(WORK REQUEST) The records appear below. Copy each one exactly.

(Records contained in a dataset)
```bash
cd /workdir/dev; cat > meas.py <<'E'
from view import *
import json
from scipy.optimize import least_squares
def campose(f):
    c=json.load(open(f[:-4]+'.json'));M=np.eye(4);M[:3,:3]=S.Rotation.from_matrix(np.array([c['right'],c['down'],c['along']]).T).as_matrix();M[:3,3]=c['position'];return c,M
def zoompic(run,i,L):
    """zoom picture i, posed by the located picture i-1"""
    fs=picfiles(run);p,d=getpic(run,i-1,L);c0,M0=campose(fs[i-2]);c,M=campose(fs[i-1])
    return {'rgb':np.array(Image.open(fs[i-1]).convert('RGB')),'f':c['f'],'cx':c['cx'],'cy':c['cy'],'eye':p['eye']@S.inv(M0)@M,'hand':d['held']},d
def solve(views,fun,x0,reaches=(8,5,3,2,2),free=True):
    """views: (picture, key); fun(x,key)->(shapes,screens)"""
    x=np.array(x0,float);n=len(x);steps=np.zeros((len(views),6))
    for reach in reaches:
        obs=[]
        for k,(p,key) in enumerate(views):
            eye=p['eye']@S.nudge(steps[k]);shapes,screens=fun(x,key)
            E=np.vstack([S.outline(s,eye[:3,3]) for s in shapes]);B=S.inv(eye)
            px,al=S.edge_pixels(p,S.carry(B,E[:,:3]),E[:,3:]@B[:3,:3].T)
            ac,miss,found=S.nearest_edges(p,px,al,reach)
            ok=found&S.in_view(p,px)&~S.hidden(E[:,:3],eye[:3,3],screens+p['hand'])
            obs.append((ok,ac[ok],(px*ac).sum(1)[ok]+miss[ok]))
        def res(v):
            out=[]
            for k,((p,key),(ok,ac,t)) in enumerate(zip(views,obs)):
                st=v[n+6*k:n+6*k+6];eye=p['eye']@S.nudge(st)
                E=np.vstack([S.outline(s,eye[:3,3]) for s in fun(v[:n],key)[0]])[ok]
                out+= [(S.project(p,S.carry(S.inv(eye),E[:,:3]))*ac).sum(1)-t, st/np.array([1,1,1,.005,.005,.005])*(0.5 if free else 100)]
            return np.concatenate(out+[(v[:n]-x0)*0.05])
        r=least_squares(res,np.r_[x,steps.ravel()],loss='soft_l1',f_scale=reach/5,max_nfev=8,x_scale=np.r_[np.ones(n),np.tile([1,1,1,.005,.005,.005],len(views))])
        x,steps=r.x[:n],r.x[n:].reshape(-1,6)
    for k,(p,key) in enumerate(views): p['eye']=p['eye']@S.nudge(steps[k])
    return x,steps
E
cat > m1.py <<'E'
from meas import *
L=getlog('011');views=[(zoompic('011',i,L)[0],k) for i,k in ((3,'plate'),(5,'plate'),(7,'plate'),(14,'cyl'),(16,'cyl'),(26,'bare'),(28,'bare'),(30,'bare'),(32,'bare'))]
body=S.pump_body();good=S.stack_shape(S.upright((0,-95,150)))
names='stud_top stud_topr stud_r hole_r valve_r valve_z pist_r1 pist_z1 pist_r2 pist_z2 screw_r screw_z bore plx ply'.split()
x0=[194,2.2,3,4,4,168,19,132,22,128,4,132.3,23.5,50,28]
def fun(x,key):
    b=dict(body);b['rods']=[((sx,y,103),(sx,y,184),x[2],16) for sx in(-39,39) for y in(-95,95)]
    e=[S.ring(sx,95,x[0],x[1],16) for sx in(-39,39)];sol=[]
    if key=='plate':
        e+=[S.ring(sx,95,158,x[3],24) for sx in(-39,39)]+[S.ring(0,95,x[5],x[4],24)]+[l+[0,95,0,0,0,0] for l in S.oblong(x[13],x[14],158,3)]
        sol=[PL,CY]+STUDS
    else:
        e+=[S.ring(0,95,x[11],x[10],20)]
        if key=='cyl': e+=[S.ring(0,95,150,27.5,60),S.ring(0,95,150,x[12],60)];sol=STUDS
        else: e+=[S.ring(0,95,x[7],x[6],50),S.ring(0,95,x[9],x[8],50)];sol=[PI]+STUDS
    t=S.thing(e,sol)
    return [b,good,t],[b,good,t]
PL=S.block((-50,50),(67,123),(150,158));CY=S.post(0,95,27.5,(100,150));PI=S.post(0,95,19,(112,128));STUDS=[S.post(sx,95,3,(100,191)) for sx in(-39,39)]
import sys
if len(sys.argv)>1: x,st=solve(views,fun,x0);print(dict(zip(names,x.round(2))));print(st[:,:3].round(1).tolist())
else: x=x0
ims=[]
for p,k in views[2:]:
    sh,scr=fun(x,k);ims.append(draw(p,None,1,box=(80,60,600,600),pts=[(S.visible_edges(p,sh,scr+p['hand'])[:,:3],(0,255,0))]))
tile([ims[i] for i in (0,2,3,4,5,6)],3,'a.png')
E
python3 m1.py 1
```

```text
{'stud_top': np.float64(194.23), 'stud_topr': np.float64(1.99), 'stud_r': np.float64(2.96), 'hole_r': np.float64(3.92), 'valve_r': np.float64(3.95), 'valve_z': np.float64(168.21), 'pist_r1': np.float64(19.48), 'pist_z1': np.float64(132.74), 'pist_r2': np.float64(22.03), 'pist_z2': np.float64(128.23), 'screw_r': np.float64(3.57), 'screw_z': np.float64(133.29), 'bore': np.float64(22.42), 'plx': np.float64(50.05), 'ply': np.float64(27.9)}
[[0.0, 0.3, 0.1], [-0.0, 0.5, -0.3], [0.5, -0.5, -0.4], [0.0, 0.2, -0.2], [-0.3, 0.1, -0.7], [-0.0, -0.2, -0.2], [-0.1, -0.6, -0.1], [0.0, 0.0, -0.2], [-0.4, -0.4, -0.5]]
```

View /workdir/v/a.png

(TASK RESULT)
```bash
cd /workdir/dev; cat > meas.py <<'E'
from view import *
import json
from scipy.optimize import least_squares
def campose(f):
    c=json.load(open(f[:-4]+'.json'));M=np.eye(4);M[:3,:3]=S.Rotation.from_matrix(np.array([c['right'],c['down'],c['along']]).T).as_matrix();M[:3,3]=c['position'];return c,M
def zoompic(run,i,L):
    """zoom picture i, posed by the located picture i-1"""
    fs=picfiles(run);p,d=getpic(run,i-1,L);c0,M0=campose(fs[i-2]);c,M=campose(fs[i-1])
    return {'rgb':np.array(Image.open(fs[i-1]).convert('RGB')),'f':c['f'],'cx':c['cx'],'cy':c['cy'],'eye':p['eye']@S.inv(M0)@M,'hand':d['held']},d
def solve(views,fun,x0,reaches=(8,5,3,2,2),free=True):
    """views: (picture, key); fun(x,key)->(shapes,screens)"""
    x=np.array(x0,float);n=len(x);steps=np.zeros((len(views),6))
    for reach in reaches:
        obs=[]
        for k,(p,key) in enumerate(views):
            eye=p['eye']@S.nudge(steps[k]);shapes,screens=fun(x,key)
            E=np.vstack([S.outline(s,eye[:3,3]) for s in shapes]);B=S.inv(eye)
            px,al=S.edge_pixels(p,S.carry(B,E[:,:3]),E[:,3:]@B[:3,:3].T)
            ac,miss,found=S.nearest_edges(p,px,al,reach)
            ok=found&S.in_view(p,px)&~S.hidden(E[:,:3],eye[:3,3],screens+p['hand'])
            obs.append((ok,ac[ok],(px*ac).sum(1)[ok]+miss[ok]))
        def res(v):
            out=[]
            for k,((p,key),(ok,ac,t)) in enumerate(zip(views,obs)):
                st=v[n+6*k:n+6*k+6];eye=p['eye']@S.nudge(st)
                E=np.vstack([S.outline(s,eye[:3,3]) for s in fun(v[:n],key)[0]])[ok]
                out+= [(S.project(p,S.carry(S.inv(eye),E[:,:3]))*ac).sum(1)-t, st/np.array([1,1,1,.005,.005,.005])*(0.5 if free else 100)]
            return np.concatenate(out+[(v[:n]-x0)*0.05])
        r=least_squares(res,np.r_[x,steps.ravel()],loss='soft_l1',f_scale=reach/5,max_nfev=8,x_scale=np.r_[np.ones(n),np.tile([1,1,1,.005,.005,.005],len(views))])
        x,steps=r.x[:n],r.x[n:].reshape(-1,6)
    for k,(p,key) in enumerate(views): p['eye']=p['eye']@S.nudge(steps[k])
    return x,steps
E
cat > m1.py <<'E'
from meas import *
L=getlog('011');views=[(zoompic('011',i,L)[0],k) for i,k in ((3,'plate'),(5,'plate'),(7,'plate'),(14,'cyl'),(16,'cyl'),(26,'bare'),(28,'bare'),(30,'bare'),(32,'bare'))]
body=S.pump_body();good=S.stack_shape(S.upright((0,-95,150)))
names='stud_top stud_topr stud_r hole_r valve_r valve_z pist_r1 pist_z1 pist_r2 pist_z2 screw_r screw_z bore plx ply'.split()
x0=[194,2.2,3,4,4,168,19,132,22,128,4,132.3,23.5,50,28]
def fun(x,key):
    b=dict(body);b['rods']=[((sx,y,103),(sx,y,184),x[2],16) for sx in(-39,39) for y in(-95,95)]
    e=[S.ring(sx,95,x[0],x[1],16) for sx in(-39,39)];sol=[]
    if key=='plate':
        e+=[S.ring(sx,95,158,x[3],24) for sx in(-39,39)]+[S.ring(0,95,x[5],x[4],24)]+[l+[0,95,0,0,0,0] for l in S.oblong(x[13],x[14],158,3)]
        sol=[PL,CY]+STUDS
    else:
        e+=[S.ring(0,95,x[11],x[10],20)]
        if key=='cyl': e+=[S.ring(0,95,150,27.5,60),S.ring(0,95,150,x[12],60)];sol=STUDS
        else: e+=[S.ring(0,95,x[7],x[6],50),S.ring(0,95,x[9],x[8],50)];sol=[PI]+STUDS
    t=S.thing(e,sol)
    return [b,good,t],[b,good,t]
PL=S.block((-50,50),(67,123),(150,158));CY=S.post(0,95,27.5,(100,150));PI=S.post(0,95,19,(112,128));STUDS=[S.post(sx,95,3,(100,191)) for sx in(-39,39)]
import sys
if len(sys.argv)>1: x,st=solve(views,fun,x0);print(dict(zip(names,x.round(2))));print(st[:,:3].round(1).tolist())
else: x=x0
ims=[]
for p,k in views[2:]:
    sh,scr=fun(x,k);ims.append(draw(p,None,1,box=(80,60,600,600),pts=[(S.visible_edges(p,sh,scr+p['hand'])[:,:3],(0,255,0))]))
tile([ims[i] for i in (0,2,3,4,5,6)],3,'a.png')
E
python3 m1.py 1
```

```text
{'stud_top': np.float64(194.23), 'stud_topr': np.float64(1.99), 'stud_r': np.float64(2.96), 'hole_r': np.float64(3.92), 'valve_r': np.float64(3.95), 'valve_z': np.float64(168.21), 'pist_r1': np.float64(19.48), 'pist_z1': np.float64(132.74), 'pist_r2': np.float64(22.03), 'pist_z2': np.float64(128.23), 'screw_r': np.float64(3.57), 'screw_z': np.float64(133.29), 'bore': np.float64(22.42), 'plx': np.float64(50.05), 'ply': np.float64(27.9)}
[[0.0, 0.3, 0.1], [-0.0, 0.5, -0.3], [0.5, -0.5, -0.4], [0.0, 0.2, -0.2], [-0.3, 0.1, -0.7], [-0.0, -0.2, -0.2], [-0.1, -0.6, -0.1], [0.0, 0.0, -0.2], [-0.4, -0.4, -0.5]]
```

View /workdir/v/a.png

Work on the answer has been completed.